I’m Sorry, Without the But
This is the distillate.
I’m sorry—
for the timing,
for the tone,
for letting my hurt speak louder than your day.
I’m sorry I turned “I’m here” into a weight to carry,
made presence feel like proof,
mistook your quiet for goodbye,
and asked your grief to make room for mine.
I’m sorry for the airport-bench words,
for pressing send when I should’ve pressed pause,
for adding weather to a holiday already under clouds.
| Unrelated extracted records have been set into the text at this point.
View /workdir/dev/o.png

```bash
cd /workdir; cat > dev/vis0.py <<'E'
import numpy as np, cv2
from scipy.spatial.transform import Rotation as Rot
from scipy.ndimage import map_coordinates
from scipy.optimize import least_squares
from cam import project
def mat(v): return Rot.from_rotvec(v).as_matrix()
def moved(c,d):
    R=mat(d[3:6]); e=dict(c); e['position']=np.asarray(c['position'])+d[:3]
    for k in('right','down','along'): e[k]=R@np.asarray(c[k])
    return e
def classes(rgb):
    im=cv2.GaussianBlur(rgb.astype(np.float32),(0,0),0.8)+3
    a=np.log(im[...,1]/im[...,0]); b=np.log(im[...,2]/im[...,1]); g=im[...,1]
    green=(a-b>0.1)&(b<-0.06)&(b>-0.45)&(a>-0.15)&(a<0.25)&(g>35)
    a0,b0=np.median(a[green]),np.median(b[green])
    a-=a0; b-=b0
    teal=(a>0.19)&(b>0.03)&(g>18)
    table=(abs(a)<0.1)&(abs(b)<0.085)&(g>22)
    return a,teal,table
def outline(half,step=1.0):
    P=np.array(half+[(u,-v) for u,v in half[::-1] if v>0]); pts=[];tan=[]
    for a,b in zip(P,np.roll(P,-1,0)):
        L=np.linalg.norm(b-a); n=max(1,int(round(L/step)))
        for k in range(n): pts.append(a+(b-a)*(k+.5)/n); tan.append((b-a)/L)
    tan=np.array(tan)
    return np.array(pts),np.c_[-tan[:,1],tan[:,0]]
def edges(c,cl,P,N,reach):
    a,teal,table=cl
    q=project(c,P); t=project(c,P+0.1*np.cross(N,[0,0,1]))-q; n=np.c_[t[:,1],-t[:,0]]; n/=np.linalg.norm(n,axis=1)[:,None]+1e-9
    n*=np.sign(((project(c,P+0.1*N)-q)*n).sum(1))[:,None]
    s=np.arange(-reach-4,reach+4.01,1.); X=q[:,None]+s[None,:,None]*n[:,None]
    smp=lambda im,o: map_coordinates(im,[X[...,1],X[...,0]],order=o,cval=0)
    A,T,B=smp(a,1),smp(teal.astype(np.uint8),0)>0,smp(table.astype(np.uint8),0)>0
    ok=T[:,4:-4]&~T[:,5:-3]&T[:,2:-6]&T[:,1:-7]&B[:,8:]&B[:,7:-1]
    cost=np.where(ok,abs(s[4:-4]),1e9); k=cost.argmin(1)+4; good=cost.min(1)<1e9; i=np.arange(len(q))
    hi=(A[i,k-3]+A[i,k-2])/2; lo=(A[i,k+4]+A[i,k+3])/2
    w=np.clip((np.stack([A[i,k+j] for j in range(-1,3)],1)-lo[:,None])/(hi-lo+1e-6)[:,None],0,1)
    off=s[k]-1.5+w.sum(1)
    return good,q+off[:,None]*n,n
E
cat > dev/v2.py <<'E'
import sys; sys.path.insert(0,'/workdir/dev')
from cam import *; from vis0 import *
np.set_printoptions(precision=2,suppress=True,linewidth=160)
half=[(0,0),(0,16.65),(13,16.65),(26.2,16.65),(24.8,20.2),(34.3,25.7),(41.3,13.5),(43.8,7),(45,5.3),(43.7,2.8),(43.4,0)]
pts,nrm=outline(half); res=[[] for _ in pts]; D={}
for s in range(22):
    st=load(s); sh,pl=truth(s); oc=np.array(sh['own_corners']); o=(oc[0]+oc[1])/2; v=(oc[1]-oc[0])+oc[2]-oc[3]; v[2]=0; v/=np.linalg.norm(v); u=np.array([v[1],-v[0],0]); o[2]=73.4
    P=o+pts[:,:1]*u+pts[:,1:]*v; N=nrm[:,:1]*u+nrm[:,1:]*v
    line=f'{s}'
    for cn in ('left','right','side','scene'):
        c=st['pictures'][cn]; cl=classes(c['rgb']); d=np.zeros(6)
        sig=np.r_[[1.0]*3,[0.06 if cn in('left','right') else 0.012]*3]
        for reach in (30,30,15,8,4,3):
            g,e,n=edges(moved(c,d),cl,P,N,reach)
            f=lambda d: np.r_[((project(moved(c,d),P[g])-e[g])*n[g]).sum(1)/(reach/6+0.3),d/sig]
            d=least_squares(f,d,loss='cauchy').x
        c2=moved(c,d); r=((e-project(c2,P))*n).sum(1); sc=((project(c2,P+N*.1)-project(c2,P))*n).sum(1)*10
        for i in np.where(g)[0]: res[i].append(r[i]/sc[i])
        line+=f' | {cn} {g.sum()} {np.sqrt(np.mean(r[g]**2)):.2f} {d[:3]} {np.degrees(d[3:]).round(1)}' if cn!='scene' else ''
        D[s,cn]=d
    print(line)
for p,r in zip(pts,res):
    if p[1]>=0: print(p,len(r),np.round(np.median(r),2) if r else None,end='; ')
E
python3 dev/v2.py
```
You lost your grandmother.
I should have brought food,
rest,
water,
not questions,
not the echo of my pride.
What I will do now:
keep no score,
breathe before I answer,
ask what you need and match it,
hold without hands
when hands aren’t what helps,
let time be the treatment
and not crowd you for a cure,
show up soft—
walk Coal,
run errands,
warm a chair,
leave early
if that’s the kindness,
stay quiet
if that’s the kindness too.
You have changed me—permanently.
That is not leverage… it’s gratitude.
It means I’ll learn to love you in the way that eases,
not the way that insists.
I can’t unspoil a day.
I can make the next ones lighter:
one gentle hour,
one small yes at a time,
one promise kept with both hands open.
Take the time you need.
I’ll keep that porch light on in my chest,
the door unlatched,
the room made ready…
I will not ask anything of your sorrow
except permission to set the tea down
and *be* here.
I’m sorry.
No excuses.
I love you, Mari—
without demand,
without the but.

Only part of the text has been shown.